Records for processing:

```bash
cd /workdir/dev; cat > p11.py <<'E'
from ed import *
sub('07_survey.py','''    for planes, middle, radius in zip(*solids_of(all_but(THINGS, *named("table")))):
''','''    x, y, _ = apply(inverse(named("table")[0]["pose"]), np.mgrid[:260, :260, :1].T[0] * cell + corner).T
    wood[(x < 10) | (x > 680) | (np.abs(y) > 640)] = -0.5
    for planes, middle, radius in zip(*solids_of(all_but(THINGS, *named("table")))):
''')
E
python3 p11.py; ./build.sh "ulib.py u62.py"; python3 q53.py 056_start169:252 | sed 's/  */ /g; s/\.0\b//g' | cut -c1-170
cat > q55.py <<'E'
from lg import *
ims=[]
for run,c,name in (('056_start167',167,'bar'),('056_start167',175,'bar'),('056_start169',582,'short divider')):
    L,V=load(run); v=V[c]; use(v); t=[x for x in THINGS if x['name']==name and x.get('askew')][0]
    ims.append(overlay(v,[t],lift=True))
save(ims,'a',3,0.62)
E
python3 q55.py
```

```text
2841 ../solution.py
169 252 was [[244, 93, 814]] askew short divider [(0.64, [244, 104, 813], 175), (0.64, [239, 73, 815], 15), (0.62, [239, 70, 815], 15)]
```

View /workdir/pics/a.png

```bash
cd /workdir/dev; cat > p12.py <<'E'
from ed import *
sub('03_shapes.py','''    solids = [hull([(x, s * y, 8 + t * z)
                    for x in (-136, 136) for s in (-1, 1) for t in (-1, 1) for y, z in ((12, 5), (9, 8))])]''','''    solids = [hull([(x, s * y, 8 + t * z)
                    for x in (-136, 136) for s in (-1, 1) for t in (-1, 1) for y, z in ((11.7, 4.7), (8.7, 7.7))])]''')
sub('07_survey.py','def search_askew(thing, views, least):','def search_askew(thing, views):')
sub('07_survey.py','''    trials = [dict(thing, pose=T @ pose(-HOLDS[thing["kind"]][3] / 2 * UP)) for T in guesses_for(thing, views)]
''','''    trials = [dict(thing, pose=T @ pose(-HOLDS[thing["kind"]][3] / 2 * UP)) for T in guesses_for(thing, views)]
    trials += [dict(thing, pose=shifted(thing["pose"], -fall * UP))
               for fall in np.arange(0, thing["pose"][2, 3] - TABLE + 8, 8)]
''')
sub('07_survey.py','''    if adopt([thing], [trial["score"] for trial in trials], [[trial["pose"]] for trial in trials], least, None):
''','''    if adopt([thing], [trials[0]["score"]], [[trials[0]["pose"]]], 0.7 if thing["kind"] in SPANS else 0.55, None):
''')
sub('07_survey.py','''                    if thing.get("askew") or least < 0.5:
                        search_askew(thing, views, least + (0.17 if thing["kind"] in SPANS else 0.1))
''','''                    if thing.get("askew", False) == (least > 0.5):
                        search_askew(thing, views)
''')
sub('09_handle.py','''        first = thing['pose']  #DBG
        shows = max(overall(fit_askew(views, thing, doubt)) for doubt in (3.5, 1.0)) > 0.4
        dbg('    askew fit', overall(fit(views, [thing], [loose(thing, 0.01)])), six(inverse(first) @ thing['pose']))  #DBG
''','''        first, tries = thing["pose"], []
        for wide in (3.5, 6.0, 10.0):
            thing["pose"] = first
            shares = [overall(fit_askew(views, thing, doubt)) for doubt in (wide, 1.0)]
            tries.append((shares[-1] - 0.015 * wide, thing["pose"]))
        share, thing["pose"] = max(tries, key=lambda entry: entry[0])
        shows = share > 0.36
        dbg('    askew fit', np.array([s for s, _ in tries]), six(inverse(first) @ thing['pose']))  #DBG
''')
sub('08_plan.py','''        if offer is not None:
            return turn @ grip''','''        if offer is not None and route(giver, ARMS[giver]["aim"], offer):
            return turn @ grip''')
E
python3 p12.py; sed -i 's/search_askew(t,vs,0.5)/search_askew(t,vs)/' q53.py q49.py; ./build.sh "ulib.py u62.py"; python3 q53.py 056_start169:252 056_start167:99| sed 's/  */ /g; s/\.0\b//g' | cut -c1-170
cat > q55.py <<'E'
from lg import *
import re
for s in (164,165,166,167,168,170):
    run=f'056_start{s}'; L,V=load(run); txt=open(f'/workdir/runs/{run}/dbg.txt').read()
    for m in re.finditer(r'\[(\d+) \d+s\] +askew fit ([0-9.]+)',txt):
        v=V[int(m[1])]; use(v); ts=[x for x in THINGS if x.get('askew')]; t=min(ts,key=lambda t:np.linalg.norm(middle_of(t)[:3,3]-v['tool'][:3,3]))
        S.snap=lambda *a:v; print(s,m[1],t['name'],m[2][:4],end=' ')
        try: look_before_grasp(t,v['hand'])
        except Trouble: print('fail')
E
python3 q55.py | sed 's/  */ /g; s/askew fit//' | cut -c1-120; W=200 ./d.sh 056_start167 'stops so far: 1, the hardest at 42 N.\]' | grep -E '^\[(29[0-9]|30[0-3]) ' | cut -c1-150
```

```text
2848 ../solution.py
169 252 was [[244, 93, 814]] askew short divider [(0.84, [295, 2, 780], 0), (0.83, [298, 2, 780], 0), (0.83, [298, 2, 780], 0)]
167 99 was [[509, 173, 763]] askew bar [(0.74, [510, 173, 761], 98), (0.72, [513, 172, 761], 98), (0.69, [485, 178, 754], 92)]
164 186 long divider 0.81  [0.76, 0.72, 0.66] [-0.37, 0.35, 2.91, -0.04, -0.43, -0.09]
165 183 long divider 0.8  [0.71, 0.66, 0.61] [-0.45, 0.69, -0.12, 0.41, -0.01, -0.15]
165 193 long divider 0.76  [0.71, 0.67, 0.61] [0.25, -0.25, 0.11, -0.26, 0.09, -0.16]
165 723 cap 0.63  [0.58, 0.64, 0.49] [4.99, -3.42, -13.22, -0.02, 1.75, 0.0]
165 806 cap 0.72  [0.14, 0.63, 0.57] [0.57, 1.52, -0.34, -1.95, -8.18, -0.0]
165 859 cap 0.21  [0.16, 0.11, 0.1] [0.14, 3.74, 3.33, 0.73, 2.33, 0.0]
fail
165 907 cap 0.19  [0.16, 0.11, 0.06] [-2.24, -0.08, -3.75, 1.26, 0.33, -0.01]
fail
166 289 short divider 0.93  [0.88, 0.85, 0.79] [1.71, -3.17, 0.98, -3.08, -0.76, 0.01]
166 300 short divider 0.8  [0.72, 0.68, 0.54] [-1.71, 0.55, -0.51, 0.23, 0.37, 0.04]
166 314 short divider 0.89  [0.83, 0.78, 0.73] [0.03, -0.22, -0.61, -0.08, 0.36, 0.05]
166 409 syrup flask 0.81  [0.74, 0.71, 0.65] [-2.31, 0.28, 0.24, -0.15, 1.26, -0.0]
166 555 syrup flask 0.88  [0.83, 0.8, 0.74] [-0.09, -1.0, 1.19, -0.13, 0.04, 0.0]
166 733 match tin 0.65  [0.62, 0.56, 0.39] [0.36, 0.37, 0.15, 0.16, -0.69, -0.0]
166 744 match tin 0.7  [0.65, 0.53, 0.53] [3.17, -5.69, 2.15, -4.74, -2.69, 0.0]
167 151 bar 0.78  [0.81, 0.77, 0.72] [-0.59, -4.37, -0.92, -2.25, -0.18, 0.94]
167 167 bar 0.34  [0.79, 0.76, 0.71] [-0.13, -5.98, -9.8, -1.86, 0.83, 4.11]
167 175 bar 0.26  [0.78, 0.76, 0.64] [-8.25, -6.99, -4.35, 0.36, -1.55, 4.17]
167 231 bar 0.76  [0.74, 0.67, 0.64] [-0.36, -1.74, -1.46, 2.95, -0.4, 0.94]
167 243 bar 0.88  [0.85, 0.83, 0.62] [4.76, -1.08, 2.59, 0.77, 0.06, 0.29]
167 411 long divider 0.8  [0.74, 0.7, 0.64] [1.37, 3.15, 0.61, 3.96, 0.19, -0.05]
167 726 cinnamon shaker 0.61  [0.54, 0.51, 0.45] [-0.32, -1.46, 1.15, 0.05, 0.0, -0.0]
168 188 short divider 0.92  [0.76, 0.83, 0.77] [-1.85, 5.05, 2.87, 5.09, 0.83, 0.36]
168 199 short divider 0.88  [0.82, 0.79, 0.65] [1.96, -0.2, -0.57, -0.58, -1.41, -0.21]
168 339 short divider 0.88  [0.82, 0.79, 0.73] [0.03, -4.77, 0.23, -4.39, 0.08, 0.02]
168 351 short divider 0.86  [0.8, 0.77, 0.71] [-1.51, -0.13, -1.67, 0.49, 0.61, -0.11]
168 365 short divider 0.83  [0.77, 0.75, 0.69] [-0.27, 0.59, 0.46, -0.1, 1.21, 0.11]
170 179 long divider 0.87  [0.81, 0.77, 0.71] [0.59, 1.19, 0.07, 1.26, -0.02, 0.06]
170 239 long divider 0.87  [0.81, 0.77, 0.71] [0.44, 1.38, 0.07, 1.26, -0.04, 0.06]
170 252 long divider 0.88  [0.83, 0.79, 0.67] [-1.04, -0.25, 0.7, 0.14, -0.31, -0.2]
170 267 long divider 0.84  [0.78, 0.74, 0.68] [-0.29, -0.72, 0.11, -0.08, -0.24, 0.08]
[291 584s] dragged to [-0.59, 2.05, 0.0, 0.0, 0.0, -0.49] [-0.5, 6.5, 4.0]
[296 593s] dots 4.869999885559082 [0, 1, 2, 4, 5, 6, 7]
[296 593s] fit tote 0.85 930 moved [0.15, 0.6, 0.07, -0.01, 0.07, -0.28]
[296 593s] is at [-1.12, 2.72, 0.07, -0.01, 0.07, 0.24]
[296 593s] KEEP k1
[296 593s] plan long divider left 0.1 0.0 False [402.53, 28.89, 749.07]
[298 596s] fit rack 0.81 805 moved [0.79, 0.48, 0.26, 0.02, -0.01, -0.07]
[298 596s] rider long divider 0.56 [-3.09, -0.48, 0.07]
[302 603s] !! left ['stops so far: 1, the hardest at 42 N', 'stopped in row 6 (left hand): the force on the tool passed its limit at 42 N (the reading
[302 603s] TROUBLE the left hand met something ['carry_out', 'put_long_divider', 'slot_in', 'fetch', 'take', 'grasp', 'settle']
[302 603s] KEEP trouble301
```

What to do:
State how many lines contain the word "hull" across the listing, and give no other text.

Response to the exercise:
2